The revenue shortfall reserve, or the “rainy day fund,” serves important purposes in the state government. It is a contributing factor in Georgia being able to maintain its perfect triple AAA bond rating, and it also has helped the state ride out declines in revenues from time to time.
Of course, the reserve was wiped out during the recent recession. As the economy has continued to improve, the state has begun to restore the RSR to its previous levels. A state’s RSR goes a long way toward showing how good a steward a state is over its own money. This week, we will take a look at Georgia’s experience with its rainy day fund, as well other states’ struggles and successes with their versions of the RSR.
The Georgia General Assembly passed legislation in 1976 creating the RSR, and establishing that it should be maintained at a level of at least 4 percent of the net revenue of the preceding fiscal year. According to O.C.G.A. 45-12-93, the amount of all surplus state funds existing at the end of each fiscal year are reserved and added to the RSR.
The governor may appropriate RSR funds up to 1 percent of net revenue collections of the preceding year for funding K-12 enrollment gains. The governor may also release a stated amount of RSR funds to be appropriated by the General Assembly, and RSR funds also may be used to cover contractually-obligated deficits if the state’s obligations exceed net revenues. Under recent changes to state law, the RSR’s limit was raised to where it would be enough to fund the state government for about 15 days.
Use of the RSR
The RSR in Georgia has ranged over time from 1 percent as a total of net revenue in various years to a high of 8.58 percent in 2007. In 2007, the RSR stood at an all-time high of almost $1.8 billion, but by 2010, as the recession raged on, the reserve fell to $268 million eventually to $50 million.
From 2007 to 2010, the state’s RSR decreased by almost 85 percent. Georgia’s RSR has helped the state in multiple economic downturns, the most recent being the recession of 2008-13. The RSR was also utilized during a time of declining revenues in the early 1990s and the early 2000s.
However, after each downturn, the state has been vigilant in building back its reserve. The importance of this was borne out in the economic downturn. If the state had not built up the RSR after the early 2000s, its financial standing would have been even worse than it was. From 2007-08, the state used more of its RSR than it had in total in 2004. That alone shows how important it is for the state to maintain a viable rainy day fund.

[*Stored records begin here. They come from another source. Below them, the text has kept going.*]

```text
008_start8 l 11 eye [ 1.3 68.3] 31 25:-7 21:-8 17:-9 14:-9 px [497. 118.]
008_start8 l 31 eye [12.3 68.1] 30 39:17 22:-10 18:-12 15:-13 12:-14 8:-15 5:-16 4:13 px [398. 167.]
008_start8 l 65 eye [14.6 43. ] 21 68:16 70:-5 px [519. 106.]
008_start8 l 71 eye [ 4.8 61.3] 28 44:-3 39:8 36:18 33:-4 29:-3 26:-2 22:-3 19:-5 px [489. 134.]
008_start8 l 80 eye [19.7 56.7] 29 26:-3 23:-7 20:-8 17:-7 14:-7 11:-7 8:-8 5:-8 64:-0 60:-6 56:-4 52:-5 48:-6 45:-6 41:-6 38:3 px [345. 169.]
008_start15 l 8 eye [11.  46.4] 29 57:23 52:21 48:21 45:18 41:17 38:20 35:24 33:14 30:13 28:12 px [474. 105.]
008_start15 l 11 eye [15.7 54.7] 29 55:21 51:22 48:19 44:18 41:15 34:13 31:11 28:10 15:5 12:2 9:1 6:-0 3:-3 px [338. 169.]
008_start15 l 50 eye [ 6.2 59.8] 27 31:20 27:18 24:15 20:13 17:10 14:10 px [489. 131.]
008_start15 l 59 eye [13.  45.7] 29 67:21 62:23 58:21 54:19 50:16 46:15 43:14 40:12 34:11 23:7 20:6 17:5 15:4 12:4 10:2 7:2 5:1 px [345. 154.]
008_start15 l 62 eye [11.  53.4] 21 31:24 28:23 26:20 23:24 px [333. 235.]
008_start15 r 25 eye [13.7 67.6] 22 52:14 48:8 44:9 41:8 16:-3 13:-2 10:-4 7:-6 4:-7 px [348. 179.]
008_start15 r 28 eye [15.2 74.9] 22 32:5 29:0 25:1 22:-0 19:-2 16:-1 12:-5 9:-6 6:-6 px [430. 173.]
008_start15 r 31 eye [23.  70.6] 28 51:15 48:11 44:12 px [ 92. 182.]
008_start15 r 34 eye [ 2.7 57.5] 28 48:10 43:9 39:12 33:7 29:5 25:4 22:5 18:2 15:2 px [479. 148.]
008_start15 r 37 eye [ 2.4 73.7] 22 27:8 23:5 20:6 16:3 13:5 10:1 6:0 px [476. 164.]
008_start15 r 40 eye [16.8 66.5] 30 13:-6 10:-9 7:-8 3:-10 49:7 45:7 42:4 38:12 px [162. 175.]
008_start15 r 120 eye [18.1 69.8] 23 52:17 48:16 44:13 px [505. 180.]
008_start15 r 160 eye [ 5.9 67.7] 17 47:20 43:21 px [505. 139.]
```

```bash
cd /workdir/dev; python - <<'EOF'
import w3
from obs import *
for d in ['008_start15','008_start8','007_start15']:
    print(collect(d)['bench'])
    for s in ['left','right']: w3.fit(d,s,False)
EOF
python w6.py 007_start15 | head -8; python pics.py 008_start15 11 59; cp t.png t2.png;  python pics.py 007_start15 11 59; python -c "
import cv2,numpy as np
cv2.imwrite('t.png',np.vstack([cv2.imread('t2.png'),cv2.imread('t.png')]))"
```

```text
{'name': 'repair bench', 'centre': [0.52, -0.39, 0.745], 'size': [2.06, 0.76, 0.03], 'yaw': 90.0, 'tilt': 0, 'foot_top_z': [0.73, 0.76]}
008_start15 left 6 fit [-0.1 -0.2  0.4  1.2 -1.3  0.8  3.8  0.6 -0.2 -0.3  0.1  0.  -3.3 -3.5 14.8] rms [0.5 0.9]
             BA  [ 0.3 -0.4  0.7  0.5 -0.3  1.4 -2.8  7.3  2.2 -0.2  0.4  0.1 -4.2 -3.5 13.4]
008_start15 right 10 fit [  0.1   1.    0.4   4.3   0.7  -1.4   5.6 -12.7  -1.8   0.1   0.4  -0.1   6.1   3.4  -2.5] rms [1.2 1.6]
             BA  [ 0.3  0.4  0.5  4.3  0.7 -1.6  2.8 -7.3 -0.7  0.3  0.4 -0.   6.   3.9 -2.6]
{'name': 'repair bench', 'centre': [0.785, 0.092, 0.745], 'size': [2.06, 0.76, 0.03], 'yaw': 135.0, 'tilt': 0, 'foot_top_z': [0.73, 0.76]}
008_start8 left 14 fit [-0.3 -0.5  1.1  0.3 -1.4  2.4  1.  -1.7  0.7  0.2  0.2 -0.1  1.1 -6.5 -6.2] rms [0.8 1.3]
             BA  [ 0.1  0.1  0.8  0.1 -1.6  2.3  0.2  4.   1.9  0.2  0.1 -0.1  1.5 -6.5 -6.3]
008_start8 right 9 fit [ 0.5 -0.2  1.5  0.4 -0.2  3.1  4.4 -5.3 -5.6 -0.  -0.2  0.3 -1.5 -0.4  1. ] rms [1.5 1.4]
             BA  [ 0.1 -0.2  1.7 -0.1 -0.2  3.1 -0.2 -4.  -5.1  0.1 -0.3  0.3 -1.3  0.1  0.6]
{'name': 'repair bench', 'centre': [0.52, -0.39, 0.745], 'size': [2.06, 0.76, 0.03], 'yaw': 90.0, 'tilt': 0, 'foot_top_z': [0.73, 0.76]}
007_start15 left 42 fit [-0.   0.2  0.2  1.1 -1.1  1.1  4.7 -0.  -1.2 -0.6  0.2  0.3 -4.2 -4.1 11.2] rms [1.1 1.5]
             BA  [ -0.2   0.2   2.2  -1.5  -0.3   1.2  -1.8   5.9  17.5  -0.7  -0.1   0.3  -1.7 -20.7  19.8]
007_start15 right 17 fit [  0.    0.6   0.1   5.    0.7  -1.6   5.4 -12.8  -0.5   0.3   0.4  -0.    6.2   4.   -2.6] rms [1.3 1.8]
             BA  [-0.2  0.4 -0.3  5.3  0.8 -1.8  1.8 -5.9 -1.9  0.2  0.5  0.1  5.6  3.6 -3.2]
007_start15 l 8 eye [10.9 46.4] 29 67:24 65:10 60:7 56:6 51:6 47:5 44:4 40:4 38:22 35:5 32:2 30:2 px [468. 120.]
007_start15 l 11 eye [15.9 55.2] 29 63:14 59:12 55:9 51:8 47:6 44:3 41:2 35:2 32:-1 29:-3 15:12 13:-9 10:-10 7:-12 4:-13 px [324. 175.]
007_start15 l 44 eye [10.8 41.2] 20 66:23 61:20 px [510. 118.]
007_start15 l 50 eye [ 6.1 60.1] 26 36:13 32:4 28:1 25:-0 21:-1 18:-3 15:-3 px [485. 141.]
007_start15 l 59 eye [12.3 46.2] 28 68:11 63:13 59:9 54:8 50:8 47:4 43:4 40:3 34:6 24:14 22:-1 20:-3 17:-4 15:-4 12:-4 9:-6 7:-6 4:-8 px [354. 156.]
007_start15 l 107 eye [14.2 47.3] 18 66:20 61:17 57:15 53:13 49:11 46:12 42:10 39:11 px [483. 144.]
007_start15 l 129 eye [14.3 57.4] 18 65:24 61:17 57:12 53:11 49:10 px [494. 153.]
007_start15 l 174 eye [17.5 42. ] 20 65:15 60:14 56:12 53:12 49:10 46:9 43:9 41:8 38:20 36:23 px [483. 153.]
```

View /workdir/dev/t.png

Some other states were not as prepared as Georgia when revenues plummeted. The PEW Research Center estimates that nationally, states had $59.9 billion in reserves in 2008, but the aggregate national budget shortfall was $117.3 billion in 2009. Due in part to Georgia’s RSR, the state was able to help cover budget gaps without resorting to raising taxes, unlike other states.
Other states’ reserves
As of July 2014, 46 out of the 50 states have some sort of budget stabilization fund, and 20 other states’ funds are based on surpluses. Other states use methods that range from an appropriation to funds linked to revenue growth; but the most popular model is the surplus-based fund used by Georgia.
Some of the reasons other states use different types of funds can be chalked up to different economic realities. Some states face more volatile revenue streams than Georgia, and so therefore try and find ways to model their version of the RSR to best fit their state’s revenue sources. Georgia does not tie its RSR to revenue volatility.
PEW ranked Georgia as having the 21st-most volatile revenue stream, coming in at 6 percent, which compared to some other states such as Alaska, which experiences revenue volatility over 34 percent, is somewhat predictable.